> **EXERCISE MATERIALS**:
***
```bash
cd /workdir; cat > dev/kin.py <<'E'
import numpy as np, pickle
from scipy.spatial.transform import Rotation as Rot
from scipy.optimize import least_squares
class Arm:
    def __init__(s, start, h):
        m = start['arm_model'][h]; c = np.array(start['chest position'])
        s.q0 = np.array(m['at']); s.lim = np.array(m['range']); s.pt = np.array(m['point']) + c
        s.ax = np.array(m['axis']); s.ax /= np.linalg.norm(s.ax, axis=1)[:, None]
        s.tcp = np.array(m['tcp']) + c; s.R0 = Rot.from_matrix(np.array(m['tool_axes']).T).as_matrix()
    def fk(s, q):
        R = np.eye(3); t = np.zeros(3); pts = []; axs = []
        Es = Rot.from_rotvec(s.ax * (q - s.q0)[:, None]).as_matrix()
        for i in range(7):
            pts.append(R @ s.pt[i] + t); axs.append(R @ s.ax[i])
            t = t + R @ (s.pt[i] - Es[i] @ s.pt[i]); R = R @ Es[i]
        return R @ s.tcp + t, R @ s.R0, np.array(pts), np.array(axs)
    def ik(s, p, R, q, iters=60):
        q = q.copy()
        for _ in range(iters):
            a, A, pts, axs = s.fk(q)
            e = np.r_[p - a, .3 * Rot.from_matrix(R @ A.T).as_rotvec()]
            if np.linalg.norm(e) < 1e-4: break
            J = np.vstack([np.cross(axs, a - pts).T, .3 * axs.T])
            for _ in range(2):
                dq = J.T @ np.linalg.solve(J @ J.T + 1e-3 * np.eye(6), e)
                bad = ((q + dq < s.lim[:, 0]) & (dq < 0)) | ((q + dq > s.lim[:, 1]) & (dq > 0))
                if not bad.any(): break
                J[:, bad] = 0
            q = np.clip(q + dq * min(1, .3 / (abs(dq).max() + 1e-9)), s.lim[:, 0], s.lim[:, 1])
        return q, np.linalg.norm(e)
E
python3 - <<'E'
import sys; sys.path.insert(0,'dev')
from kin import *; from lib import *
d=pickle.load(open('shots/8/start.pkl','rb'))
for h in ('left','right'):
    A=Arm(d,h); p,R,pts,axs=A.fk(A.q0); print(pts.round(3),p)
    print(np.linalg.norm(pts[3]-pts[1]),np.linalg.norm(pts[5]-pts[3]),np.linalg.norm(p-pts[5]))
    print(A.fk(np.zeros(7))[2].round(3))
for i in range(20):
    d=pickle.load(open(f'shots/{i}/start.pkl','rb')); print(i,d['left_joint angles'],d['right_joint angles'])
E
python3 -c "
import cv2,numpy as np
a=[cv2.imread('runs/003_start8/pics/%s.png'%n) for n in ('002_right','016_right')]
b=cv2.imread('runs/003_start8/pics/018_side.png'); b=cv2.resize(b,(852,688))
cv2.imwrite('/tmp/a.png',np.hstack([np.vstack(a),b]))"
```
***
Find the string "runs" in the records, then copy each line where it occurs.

a=[cv2.imread('runs/003_start8/pics/%s.png'%n) for n in ('002_right','016_right')]
b=cv2.imread('runs/003_start8/pics/018_side.png'); b=cv2.resize(b,(852,688))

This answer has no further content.